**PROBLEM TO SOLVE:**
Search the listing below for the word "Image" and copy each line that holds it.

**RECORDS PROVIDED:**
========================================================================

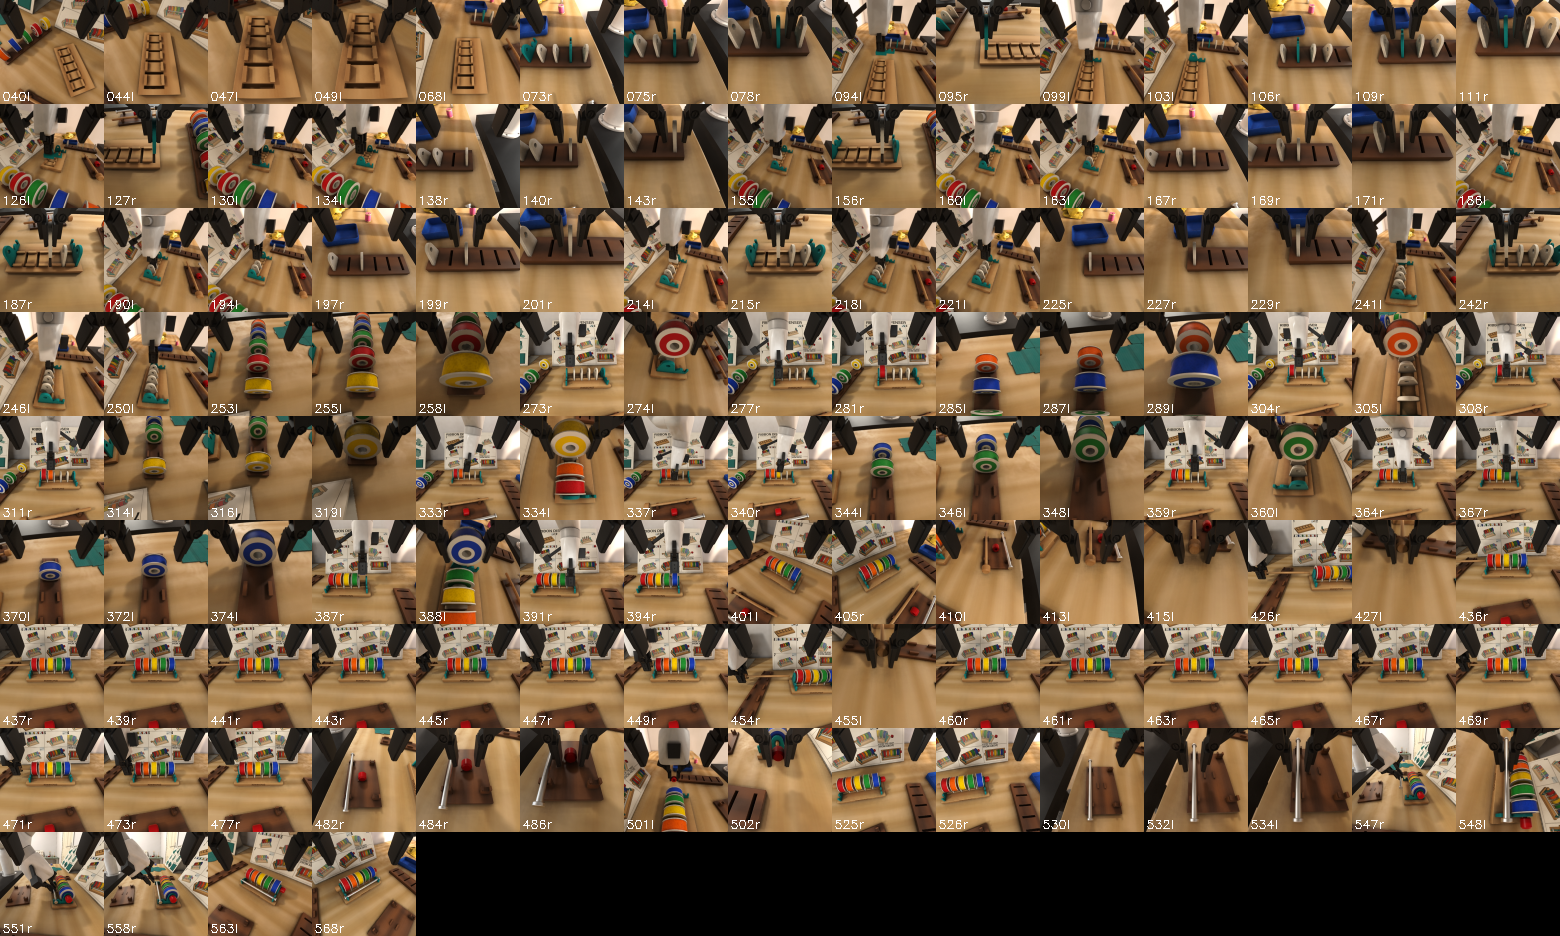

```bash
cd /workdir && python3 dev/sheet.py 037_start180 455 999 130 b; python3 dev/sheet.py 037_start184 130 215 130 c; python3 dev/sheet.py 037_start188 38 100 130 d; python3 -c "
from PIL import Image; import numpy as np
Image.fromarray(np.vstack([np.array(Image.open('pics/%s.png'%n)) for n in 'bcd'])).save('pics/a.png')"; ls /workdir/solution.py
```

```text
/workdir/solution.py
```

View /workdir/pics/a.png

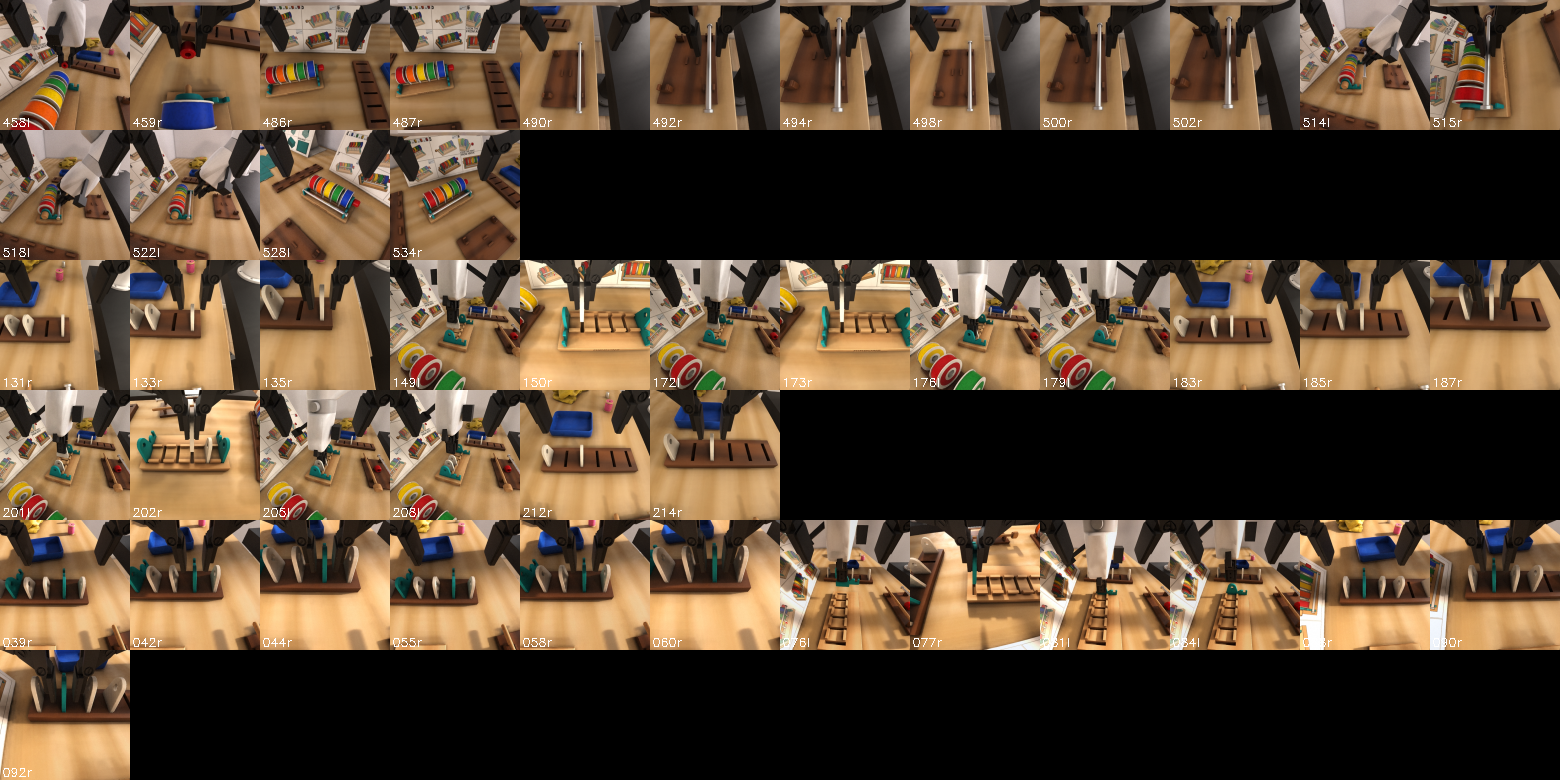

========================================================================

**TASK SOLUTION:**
from PIL import Image; import numpy as np
Image.fromarray(np.vstack([np.array(Image.open('pics/%s.png'%n)) for n in 'bcd'])).save('pics/a.png')"; ls /workdir/solution.py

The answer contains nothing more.